Back to yan Superman, imagine you’re his darling and he is “keeping you safe”. But one day, you get snatched up by some organization that wants to use you as leverage or some shit, but you are just sobbing in relief at maybe being free- only to have Superman show up and do some not so super things to everyone who “stole” you
There are just so many casually horrifying things about Superman that people don't realize until you start like digging into his lore. "Oh he's super strong and a super fast flyer" actually he can do basically anything at those super speeds to the point he can literally even PROCESS THOUGHTS at near light-speed which means he has Absolutely Terrifying reaction times and can make plans and schemes on a dime, which, you know, can be even better utilized by him being intelligent. He has natural invulnerability so if you throw a punch at him too hard you could literally shatter the bones in your hand and he can't even control that, like you could literally hurt yourself with him on accident! He can see across INSANE DISTANCES and his x-ray vision doesn't have like a set range so he could do anything from, peep inside buildings to spy on you, to looking under your clothing for any bruises or injuries or even self harm marks, to peeking behind your hero disguise to learn your true identity, to seeing if there's anything inside your stomach and seeing if you're eating properly. Like jesus christ he literally found out Lois was pregnant from waking up one morning and suddenly hearing the heartbeat of the FETUS, there's literally nothing from him pulling that stereotypical "I know you're nervous or lying or afraid because I can literally hear your heartbeat increase" scary bullshit
And let's talk about Lois for a sec because my god her death was literally what kicked off the Injustice timeline? And there are other forms of Superman media where she just straight up dies naturally of cancer! Sure we could take the easy way and say "in this au Lois never existed or was just Clark's friend and he loved YOU" (which is my preferred default tbh bc, no competition for Reader lol) but I mean if you're going for that angst, that real whump, a yandere Clark Kent that just lost his wife/unborn child to either the Injustice incident or cancer, now overcome with grief? And in those cancer timelines they usually already have a son, Jonathan, and sometimes Jordan, and here's Clark thinking, well, his boy needs a mother, and he's got these weird feelings for you, and lil Jonny clearly has affection for you, maybe bring a bit of a platonic yan himself who sees you as either a big sister or even a secondary mom, so... be his wife maybe?

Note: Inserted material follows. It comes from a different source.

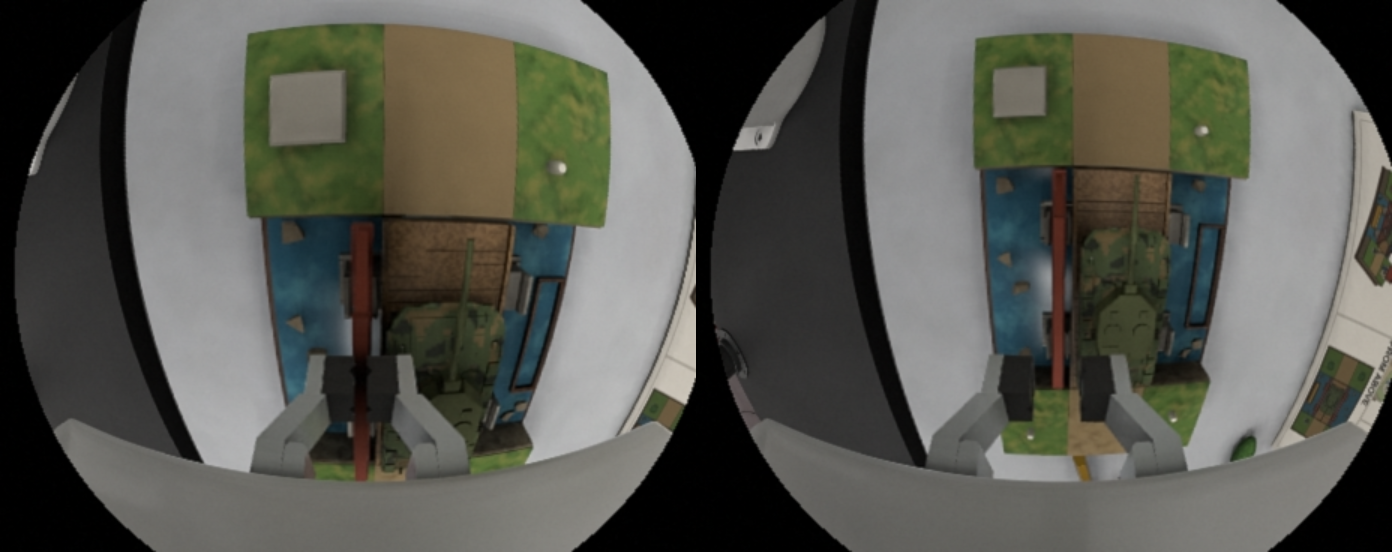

Like my god if Reader somehow helped him through the grief of losing Lois and managed to avoid "fully activating" Superman's anime villain arc, like he's going full fascist in the Injustice 2 Bad Ending, then some shit DEFINITELY goes down when Reader gets taken away. It just reactivates all his trauma. No! He can't lose anyone else! Jonathan can't lose anyone else! You're not just someone he loves, you're his FRIEND!
You're just huddled in whatever cell you've been kept in with your black eyes and bruises and knuckles bloodied from trying to fight back when you hear Clark's voice and you look up with excitement that just falls immediately off your face because holy shit did he just unlock that thumbprint scanner with a severed arm, and suddenly you're realizing there are other shades of red on his costume and dripping from his fingers
I can only imagine like, ngl I considered a sequel to my fic Doubt where Reader escapes the manor and runs into Supernan as the only other person who can protect you, so here we would have the inverse: you're the only one who knows about Clark's increasing instability and, while you still have your own freedom and autonomy, try to speak to Bruce about it, and now you have Batman Vs Superman: Competing For Your Heart Edition. I can only imagine what sort of unhinged reactions there would be if you think you've got Batman alone and you're beginning to cry all "Bruce I'm really worried about Clark, he isn't acting like himself, there's something wrong with him" and. Clark is like literally using his x-ray vision to read lips through the walls if he can't use his super hearing to outright eavesdrop.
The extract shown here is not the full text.